S'il ressort des pièces versées par la caisse qu'ont été pris en charge au titre de la législation professionnelle des accidents du travail survenus antérieurement les 4 février 2014 et 27 janvier 2015 et puis postérieurement les 19 février 2019 et 6 février 2021, tous relatifs au même siège de lésion, soit l'épaule gauche et avec pour trois d'entre eux pour la même pathologie, soit une tendinopathie, cela ne peut priver un salarié de voir reconnaître son droit à la reconnaissance d'une maladie relative au même siège et à sa prise en charge au titre de la législation professionnelle, ni de l'obliger à faire une nouvelle déclaration au titre d'une rechute.
Il convient au demeurant de constater que dans la chronologie médicale agrafée à la notification de la décision de la MDPH du Nord du 10 février 2020 de reconnaissance de la qualité de travailleur handicapé RQTH (pièce N°15 produite par l'intimé), il est fait état des diverses lésions en rapport avec les deux accidents du travail de 2014 2015 et de l'apparition sur l'IRM du 13 février 2017 de signes de tendinopathie de l'infra épineux en sus des lésions du sus-épineux gauche déjà pris en charge au titre d'accident du travail .
La cour considère ainsi, au vu des éléments produits aux débats, que M. [Z] rapporte la preuve que les activités qu'il exerçait dans le cadre de son métier de chauffeur l'ont directement et essentiellement exposé au risque de la maladie déclarée, si bien que le jugement entrepris sera confirmé en toutes ses dispositions.

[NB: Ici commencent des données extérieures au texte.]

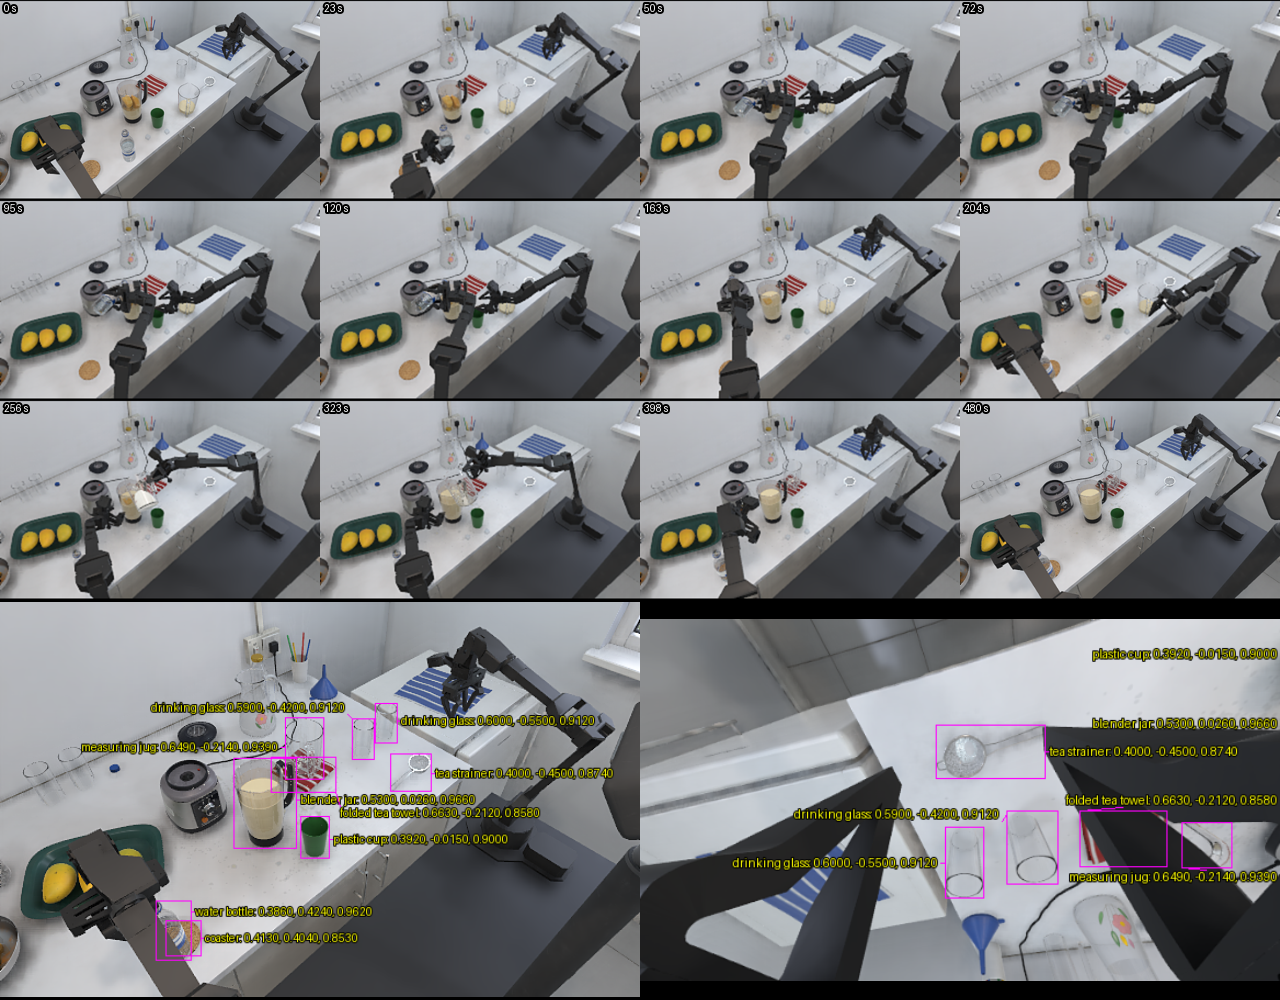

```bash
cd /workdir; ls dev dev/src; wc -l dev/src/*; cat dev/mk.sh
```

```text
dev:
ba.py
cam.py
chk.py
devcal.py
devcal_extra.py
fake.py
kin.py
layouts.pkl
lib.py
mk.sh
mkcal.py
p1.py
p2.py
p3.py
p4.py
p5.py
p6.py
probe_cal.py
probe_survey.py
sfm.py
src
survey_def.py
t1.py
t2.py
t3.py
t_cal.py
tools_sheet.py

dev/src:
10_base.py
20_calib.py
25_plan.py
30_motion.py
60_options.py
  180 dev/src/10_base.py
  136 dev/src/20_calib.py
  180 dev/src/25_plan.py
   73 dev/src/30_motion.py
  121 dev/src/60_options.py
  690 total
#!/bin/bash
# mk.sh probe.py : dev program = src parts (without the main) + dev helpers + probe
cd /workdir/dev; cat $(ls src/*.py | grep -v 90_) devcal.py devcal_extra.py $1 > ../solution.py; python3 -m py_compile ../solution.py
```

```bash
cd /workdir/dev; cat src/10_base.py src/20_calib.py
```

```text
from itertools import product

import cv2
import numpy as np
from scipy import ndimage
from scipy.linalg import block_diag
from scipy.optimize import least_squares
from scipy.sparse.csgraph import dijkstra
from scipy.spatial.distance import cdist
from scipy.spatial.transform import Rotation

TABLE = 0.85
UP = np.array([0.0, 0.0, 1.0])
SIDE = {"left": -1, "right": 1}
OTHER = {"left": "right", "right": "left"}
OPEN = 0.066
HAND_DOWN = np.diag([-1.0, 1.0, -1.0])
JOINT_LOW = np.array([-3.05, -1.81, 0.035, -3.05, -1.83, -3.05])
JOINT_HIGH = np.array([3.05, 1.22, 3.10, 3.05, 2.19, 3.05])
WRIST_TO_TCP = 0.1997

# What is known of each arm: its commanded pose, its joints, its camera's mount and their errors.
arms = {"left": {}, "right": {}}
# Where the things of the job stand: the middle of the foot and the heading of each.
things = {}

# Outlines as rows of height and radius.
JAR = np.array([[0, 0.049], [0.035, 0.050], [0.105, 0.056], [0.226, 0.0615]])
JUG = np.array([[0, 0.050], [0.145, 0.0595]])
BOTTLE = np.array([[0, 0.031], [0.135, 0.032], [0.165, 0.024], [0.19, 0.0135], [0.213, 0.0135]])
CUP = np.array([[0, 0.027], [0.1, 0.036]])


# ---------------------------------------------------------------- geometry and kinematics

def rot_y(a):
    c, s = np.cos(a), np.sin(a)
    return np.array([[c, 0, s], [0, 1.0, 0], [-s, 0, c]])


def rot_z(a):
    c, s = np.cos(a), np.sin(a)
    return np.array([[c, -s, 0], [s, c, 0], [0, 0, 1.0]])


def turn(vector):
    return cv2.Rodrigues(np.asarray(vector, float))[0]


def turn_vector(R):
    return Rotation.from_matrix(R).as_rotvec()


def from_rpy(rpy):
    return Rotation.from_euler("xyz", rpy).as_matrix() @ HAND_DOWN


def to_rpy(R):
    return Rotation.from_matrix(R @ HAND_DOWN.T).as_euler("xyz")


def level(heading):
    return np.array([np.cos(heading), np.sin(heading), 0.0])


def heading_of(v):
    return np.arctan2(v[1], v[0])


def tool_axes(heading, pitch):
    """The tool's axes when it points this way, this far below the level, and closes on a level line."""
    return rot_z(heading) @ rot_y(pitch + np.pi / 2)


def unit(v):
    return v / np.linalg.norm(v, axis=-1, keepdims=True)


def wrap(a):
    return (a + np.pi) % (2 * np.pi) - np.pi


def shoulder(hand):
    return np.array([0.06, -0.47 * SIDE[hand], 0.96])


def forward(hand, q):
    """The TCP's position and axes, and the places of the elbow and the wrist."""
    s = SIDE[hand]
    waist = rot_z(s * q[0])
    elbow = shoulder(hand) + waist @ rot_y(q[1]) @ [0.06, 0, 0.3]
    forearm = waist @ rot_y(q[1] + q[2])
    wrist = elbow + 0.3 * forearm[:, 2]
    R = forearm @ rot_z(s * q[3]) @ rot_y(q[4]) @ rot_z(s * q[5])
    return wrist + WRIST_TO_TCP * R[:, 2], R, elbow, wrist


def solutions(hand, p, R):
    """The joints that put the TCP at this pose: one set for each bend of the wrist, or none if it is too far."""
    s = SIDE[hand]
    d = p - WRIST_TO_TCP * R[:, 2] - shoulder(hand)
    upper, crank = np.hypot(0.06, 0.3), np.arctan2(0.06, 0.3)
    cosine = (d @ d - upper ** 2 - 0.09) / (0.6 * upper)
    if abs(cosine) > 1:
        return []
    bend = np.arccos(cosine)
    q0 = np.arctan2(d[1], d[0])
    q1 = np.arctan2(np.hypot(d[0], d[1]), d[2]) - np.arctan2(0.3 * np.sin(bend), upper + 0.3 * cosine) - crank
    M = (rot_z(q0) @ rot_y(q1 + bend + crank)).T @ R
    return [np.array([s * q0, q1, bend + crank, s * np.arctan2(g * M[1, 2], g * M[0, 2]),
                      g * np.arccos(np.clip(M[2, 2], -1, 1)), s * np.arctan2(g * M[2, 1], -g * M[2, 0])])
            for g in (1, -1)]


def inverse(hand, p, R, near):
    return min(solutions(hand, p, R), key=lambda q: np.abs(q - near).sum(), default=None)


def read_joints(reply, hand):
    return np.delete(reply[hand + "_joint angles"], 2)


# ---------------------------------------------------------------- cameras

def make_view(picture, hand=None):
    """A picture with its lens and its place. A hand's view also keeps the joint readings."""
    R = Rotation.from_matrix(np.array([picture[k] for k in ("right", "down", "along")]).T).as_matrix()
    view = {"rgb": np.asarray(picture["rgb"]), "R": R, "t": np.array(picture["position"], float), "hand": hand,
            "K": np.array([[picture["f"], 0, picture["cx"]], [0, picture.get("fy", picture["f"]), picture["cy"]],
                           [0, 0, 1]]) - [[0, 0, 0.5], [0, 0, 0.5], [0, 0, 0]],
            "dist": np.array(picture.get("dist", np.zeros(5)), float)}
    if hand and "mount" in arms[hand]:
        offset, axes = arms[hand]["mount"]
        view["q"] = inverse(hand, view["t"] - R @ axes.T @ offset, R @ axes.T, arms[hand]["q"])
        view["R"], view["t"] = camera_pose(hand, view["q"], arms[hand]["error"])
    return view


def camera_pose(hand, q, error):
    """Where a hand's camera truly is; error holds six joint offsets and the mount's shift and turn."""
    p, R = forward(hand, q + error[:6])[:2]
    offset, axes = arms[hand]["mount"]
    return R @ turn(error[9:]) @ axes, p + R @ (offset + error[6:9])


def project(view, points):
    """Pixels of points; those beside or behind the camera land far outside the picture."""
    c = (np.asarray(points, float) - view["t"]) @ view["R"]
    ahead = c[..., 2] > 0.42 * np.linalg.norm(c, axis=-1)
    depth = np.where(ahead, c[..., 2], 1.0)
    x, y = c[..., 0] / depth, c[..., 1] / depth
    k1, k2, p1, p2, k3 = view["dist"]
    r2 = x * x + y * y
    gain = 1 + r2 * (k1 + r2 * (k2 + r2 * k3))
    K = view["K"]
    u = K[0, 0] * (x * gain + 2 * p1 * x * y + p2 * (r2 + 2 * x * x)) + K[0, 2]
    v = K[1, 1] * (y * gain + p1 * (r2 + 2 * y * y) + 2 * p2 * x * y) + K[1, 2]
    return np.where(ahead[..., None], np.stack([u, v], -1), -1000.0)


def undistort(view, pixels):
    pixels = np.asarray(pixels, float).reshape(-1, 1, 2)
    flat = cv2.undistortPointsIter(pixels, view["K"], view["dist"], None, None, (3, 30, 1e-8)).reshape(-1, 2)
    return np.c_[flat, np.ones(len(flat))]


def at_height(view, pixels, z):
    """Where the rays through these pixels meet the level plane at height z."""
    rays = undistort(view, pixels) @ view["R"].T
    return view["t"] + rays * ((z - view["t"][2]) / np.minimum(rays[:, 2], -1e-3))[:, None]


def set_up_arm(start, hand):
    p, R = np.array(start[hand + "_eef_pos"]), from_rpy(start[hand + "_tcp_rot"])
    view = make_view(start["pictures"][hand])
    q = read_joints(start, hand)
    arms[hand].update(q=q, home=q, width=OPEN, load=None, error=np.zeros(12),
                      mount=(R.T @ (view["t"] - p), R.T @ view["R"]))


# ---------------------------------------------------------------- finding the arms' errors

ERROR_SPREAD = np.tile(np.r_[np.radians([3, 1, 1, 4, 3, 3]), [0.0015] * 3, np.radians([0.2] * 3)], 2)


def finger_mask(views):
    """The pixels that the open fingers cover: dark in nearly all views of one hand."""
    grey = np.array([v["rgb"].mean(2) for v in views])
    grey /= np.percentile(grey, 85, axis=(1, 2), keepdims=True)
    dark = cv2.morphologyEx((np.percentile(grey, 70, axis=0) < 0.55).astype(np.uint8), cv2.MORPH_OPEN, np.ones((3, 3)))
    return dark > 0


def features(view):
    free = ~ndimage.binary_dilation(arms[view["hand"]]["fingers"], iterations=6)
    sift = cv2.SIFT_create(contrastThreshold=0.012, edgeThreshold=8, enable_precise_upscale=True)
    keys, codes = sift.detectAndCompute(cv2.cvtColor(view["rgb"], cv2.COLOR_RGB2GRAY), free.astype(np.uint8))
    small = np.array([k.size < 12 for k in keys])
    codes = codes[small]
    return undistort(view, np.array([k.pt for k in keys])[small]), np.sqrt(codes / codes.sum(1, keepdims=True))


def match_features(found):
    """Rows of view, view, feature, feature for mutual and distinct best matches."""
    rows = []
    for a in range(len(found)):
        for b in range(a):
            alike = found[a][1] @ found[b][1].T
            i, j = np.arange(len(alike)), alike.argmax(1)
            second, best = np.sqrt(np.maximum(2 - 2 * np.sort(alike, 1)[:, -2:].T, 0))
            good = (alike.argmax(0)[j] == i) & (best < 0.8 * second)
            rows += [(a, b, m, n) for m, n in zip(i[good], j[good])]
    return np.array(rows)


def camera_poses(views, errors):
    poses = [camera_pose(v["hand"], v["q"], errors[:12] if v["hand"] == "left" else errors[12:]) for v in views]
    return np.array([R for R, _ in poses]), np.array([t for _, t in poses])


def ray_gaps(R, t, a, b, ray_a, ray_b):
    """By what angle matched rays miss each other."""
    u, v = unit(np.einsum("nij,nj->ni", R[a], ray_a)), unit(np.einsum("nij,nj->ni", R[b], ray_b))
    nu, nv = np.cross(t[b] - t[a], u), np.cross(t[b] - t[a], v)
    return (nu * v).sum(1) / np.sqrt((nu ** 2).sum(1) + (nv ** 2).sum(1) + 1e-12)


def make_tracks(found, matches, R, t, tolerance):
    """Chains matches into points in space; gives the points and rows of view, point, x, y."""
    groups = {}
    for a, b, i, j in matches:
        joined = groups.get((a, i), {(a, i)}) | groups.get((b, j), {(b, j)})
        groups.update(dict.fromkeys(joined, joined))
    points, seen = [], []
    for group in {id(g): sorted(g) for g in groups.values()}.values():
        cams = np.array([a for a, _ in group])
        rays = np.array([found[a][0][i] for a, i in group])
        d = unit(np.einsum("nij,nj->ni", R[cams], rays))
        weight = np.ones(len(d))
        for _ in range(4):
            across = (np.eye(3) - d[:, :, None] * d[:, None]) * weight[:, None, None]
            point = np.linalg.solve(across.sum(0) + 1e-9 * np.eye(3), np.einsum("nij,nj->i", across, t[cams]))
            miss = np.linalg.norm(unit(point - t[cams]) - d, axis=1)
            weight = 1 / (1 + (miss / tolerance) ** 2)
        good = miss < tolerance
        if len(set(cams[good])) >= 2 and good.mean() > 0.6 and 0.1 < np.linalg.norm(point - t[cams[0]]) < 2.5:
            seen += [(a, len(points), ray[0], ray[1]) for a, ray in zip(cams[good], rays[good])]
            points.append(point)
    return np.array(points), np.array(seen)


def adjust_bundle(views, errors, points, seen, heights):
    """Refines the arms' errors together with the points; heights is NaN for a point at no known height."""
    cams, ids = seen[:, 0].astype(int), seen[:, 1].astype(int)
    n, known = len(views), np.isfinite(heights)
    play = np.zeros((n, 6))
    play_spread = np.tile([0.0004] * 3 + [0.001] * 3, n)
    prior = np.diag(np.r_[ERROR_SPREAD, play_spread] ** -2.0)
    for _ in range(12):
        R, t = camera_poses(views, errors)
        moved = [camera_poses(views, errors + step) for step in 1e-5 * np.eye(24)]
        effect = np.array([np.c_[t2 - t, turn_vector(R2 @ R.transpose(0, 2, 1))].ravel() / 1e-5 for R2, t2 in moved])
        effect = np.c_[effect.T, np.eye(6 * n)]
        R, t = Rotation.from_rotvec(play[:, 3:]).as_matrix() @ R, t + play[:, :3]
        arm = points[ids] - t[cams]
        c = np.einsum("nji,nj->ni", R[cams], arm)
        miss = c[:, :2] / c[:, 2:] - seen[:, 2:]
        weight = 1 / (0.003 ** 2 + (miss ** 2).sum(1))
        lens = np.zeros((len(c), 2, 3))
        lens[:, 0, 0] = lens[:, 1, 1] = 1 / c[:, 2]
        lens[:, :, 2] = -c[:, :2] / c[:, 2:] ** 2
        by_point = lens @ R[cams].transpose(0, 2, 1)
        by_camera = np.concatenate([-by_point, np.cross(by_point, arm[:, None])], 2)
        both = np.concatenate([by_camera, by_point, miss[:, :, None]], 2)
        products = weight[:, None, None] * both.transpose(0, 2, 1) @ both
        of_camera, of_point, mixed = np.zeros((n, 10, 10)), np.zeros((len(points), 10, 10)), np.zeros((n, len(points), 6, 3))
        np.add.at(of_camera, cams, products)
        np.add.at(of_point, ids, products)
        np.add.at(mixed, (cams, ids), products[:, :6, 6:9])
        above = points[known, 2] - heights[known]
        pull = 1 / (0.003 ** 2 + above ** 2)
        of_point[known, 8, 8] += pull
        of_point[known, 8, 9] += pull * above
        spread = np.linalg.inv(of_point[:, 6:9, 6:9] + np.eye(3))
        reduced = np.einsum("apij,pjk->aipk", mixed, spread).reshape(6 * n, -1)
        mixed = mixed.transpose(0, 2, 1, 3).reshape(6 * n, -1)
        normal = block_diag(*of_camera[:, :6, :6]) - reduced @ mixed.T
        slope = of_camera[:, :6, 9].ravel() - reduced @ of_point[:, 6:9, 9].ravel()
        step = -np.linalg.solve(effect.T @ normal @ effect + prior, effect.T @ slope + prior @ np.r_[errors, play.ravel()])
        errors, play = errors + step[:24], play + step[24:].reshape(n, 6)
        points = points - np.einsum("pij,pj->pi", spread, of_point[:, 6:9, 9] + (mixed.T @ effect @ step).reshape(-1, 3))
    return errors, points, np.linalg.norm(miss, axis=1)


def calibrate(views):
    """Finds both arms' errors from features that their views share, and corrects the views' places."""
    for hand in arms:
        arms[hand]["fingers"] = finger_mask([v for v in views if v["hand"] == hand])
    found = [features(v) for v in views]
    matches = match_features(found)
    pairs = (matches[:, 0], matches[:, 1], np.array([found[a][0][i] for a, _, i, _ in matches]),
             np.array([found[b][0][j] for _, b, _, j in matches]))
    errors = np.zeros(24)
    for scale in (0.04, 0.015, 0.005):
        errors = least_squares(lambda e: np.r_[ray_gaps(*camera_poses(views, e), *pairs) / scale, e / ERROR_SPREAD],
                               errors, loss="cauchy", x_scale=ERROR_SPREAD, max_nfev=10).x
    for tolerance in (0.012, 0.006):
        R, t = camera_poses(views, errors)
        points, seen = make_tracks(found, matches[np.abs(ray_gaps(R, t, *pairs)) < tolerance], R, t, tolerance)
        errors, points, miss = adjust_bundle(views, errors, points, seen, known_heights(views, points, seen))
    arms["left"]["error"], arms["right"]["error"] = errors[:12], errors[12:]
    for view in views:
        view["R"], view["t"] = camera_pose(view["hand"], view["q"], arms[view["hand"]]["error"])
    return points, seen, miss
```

La CPAM des Flandres, appelante qui succombe, sera condamnée aux dépens d'appel et à verser à M. [Z] une indemnité de 1 000 euros en application de l'article 700 du code de procédure civile.
PAR CES MOTIFS
La cour, statuant publiquement par arrêt contradictoire, en dernier ressort, par mise à disposition au greffe,
Confirme le jugement entrepris en toutes ses dispositions,
Y ajoutant,
Déboute la caisse primaire d'assurance maladie des Flandres de l'ensemble de ses demandes,
Condamne la caisse primaire d'assurance maladie des Flandres aux dépens d'appel et à verser à M. [L] [Z] une indemnité de 1 000 euros en application de l'article 700 du code de procédure civile.